Pourquoi parle-t-on d’un triangle sensoriel… et pas d’un pentagone ?
On nous répète depuis l’école primaire que l’être humain possède cinq sens : la vue, l’ouïe, l’odorat, le toucher et le goût. Alors forcément, quand on parle de triangle sensoriel, certains pourraient se demander si deux d’entre eux se sont perdus en chemin. La réponse ? Pas vraiment. Mais on vous explique tout.
Dans un espace commercial, une marque peut influencer énormément de choses… mais elle ne peut pas tout contrôler. Le goût dépend du produit consommé et le toucher, de l’objet manipulé. En revanche, trois sens peuvent être mis en scène dès l’entrée dans un lieu à travers :
ce que le client voit,
ce qu’il entend,
et ce qu’il sent.
Trois dimensions qui composent une sorte de triangle invisible, un équilibre subtil entre lumière, ambiance sonore et atmosphère olfactive.
Dans l’univers du commerce physique, l’expérience commence bien avant de toucher un produit ou de goûter quoi que ce soit, elle débute au moment précis où l’on franchit la porte d’un lieu.
Et c’est exactement là que le triangle sensoriel entre en jeu.
Le cerveau ne sépare pas les sens… il les mélange
À ce stade, vous pourriez vous dire : « très bien… mais mes clients ne viennent pas dans mon magasin pour analyser la lumière, écouter la musique ou sentir l’air ambiant ».

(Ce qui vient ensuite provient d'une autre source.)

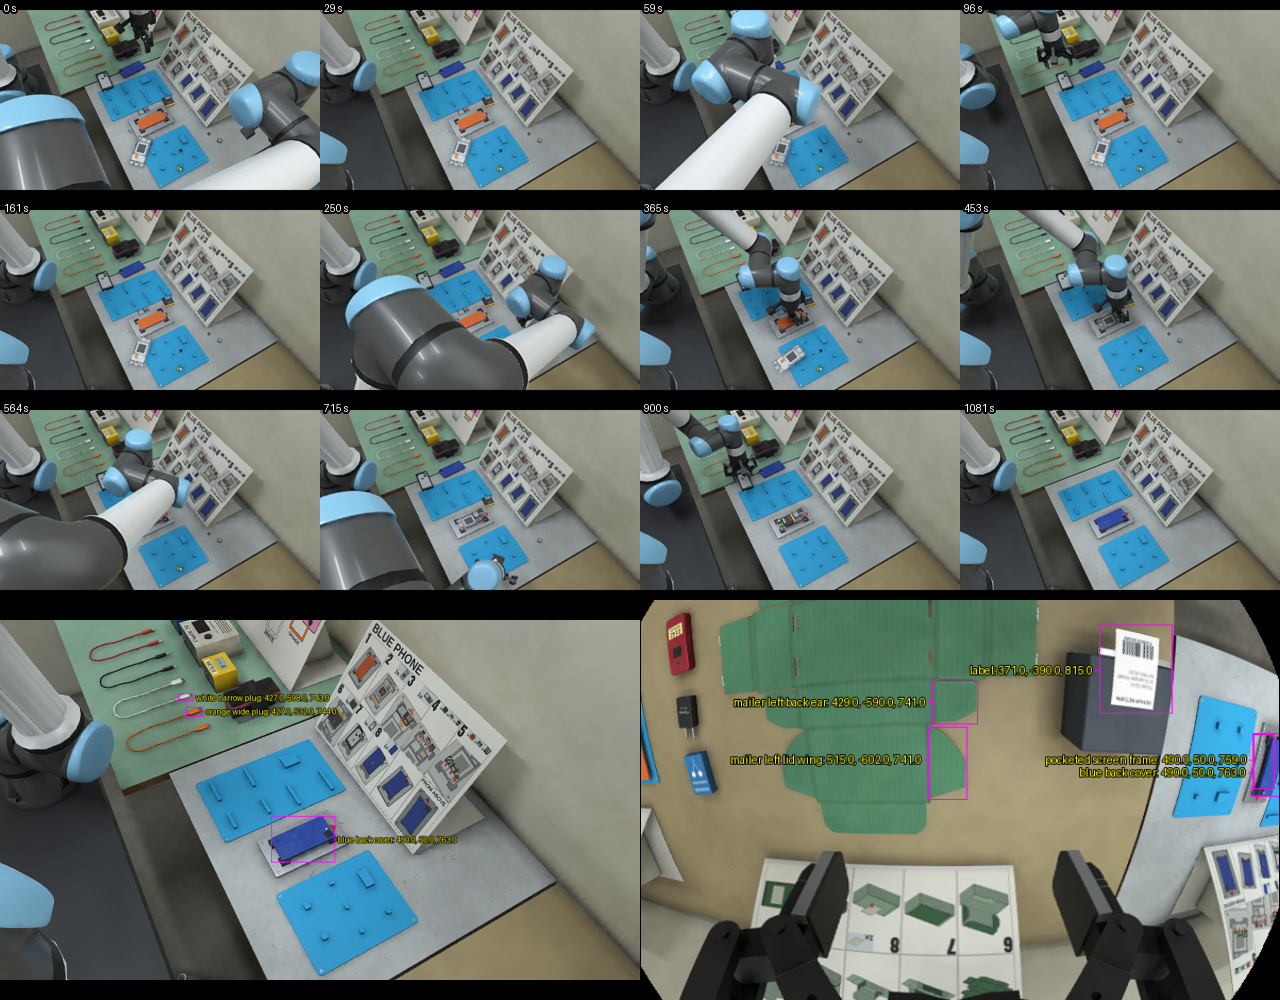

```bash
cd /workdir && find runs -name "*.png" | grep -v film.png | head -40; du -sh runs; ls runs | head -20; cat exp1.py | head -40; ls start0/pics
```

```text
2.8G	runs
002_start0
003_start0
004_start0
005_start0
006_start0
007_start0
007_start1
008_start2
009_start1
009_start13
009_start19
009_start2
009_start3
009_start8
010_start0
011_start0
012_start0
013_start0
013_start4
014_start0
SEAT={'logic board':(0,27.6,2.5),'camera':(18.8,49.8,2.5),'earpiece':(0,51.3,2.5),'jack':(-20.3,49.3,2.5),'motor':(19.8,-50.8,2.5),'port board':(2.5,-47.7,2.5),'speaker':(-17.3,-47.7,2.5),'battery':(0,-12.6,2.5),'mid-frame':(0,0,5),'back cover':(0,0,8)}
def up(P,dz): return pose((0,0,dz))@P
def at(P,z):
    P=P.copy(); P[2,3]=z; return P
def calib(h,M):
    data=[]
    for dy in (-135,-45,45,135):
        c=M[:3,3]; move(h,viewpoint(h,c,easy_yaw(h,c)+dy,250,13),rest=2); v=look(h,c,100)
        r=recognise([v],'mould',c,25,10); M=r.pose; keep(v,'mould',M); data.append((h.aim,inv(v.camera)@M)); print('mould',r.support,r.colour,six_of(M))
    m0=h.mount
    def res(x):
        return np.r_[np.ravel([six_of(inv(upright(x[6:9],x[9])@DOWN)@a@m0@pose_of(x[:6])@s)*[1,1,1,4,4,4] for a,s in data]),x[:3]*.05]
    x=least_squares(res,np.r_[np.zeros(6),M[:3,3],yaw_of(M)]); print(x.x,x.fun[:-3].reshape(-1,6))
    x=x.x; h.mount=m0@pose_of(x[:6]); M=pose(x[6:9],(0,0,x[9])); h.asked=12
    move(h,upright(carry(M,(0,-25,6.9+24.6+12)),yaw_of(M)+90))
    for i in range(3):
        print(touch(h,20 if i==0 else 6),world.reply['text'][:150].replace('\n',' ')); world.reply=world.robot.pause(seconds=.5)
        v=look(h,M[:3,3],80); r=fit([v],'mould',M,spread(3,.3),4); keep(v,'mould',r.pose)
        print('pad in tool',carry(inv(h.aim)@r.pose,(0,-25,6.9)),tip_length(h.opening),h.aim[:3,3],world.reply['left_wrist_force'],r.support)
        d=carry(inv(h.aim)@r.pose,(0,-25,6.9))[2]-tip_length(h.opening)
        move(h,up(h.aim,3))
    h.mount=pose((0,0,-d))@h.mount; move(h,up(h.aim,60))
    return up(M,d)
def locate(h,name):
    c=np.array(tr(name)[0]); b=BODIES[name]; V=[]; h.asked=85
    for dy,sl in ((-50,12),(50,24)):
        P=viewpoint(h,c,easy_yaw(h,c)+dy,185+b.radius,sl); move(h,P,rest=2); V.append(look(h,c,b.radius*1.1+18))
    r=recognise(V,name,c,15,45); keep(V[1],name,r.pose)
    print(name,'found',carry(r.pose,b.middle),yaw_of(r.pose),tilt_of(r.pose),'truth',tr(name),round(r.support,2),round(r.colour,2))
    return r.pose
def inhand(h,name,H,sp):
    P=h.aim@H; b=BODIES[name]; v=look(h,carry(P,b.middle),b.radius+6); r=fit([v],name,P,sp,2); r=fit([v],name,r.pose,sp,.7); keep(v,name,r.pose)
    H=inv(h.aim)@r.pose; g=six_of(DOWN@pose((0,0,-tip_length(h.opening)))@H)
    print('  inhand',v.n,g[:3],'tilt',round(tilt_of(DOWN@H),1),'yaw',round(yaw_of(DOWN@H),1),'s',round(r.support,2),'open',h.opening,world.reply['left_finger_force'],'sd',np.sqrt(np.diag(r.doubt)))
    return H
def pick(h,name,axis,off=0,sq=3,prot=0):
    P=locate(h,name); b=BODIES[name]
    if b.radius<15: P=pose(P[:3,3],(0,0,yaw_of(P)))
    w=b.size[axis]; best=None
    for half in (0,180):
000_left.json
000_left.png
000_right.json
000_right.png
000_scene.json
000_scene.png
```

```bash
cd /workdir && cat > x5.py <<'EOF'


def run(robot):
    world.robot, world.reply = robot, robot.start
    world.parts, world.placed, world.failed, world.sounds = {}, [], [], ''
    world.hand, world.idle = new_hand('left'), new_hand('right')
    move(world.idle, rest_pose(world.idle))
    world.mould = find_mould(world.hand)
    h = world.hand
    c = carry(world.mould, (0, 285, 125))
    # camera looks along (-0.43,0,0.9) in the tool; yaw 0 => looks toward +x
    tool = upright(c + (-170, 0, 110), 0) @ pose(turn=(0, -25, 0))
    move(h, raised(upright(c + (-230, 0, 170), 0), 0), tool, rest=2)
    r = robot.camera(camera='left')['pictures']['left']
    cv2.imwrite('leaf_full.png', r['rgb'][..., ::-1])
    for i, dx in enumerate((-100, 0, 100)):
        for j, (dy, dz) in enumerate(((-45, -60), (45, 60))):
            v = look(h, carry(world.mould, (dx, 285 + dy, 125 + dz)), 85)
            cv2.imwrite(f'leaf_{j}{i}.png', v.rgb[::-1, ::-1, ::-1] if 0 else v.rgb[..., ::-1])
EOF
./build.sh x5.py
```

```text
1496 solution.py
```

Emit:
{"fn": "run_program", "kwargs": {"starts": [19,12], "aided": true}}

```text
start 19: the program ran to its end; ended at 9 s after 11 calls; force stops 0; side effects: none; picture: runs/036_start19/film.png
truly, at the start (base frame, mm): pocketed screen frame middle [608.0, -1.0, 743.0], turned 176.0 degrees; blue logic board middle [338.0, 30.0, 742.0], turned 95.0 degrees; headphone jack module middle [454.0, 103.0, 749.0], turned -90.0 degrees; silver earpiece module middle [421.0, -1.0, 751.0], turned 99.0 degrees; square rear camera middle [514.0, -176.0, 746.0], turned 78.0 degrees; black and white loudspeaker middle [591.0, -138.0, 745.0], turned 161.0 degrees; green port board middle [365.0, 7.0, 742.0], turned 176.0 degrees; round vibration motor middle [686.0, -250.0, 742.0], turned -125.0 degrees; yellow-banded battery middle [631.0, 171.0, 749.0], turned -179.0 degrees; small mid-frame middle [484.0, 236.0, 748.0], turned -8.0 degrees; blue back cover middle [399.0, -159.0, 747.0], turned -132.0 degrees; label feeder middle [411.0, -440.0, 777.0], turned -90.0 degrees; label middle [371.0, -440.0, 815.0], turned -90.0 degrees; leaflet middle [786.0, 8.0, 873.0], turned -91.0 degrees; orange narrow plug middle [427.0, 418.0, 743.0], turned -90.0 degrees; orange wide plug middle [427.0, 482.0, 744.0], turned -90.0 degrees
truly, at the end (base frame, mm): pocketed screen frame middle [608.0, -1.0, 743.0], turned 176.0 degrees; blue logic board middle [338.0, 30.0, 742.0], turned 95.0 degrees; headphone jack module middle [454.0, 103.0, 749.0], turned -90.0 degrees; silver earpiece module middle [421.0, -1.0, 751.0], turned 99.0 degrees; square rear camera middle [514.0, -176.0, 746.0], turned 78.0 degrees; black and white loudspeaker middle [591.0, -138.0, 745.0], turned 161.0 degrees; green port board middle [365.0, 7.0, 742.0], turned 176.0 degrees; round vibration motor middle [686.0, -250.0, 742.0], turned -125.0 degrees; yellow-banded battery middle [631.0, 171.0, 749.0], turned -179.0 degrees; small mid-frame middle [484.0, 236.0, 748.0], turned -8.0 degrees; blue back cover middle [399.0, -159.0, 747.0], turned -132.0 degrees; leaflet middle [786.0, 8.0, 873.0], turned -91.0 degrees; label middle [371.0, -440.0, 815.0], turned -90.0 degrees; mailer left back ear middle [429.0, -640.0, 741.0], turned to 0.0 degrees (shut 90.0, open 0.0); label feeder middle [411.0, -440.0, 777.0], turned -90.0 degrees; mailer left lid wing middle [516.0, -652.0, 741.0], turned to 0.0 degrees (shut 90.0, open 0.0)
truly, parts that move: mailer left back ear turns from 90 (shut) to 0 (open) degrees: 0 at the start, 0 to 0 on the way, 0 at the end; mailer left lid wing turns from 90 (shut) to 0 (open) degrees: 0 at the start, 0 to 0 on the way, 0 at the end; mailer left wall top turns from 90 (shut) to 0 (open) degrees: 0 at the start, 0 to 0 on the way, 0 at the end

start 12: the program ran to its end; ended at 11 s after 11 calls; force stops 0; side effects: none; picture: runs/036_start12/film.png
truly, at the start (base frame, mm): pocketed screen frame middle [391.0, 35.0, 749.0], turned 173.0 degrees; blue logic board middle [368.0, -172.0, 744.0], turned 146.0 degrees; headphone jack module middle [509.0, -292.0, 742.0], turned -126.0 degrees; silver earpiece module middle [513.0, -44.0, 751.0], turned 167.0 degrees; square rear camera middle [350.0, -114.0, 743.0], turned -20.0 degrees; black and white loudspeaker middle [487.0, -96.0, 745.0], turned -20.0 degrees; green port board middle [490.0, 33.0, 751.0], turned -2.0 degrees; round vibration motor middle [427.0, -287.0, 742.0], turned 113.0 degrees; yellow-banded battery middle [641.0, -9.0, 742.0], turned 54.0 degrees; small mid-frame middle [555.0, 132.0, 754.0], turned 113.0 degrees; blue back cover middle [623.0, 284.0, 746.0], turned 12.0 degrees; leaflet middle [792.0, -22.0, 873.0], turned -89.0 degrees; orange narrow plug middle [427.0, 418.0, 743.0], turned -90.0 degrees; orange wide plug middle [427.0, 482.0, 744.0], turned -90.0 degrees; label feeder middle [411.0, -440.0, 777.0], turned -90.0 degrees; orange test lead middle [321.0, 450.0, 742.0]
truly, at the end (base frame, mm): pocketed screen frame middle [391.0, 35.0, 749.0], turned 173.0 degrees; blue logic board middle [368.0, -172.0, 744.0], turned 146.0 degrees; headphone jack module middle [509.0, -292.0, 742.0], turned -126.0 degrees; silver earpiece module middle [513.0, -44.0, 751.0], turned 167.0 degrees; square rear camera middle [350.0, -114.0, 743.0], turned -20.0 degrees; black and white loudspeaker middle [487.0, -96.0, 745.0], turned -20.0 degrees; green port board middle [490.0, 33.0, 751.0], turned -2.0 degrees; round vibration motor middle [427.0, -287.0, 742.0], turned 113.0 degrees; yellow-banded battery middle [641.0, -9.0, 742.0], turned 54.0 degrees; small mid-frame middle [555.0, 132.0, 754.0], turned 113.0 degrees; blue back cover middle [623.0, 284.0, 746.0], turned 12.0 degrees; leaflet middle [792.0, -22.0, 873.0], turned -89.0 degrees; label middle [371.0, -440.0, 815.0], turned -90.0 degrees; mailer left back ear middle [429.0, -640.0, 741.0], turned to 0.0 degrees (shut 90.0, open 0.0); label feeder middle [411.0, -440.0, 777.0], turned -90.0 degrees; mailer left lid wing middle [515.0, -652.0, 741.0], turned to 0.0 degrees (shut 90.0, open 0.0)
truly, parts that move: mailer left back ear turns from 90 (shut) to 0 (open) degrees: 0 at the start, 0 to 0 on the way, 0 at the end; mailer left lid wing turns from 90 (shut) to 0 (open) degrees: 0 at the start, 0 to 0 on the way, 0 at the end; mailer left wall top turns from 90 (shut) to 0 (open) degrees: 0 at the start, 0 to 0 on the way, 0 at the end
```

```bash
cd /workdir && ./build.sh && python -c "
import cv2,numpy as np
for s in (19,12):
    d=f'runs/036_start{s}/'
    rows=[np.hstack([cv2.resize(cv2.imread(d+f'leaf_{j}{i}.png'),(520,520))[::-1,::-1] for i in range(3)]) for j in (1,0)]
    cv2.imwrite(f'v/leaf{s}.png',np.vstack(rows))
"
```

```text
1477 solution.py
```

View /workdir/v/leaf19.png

Et bien, dans un sens (sans jeu de mot), vous n’avez pas complétement tort. Vos clients ne viennent pas pour ça mais leur cerveau, lui, n’a absolument pas attendu leur autorisation pour le faire. Oui, contrairement à ce que l’on imagine souvent, nos sens ne fonctionnent pas chacun dans leur coin. La vue ne travaille pas pendant que l’odorat attend son tour et que l’ouïe prend des notes. En effet, notre cerveau préfère une approche beaucoup plus efficace : il mélange tout.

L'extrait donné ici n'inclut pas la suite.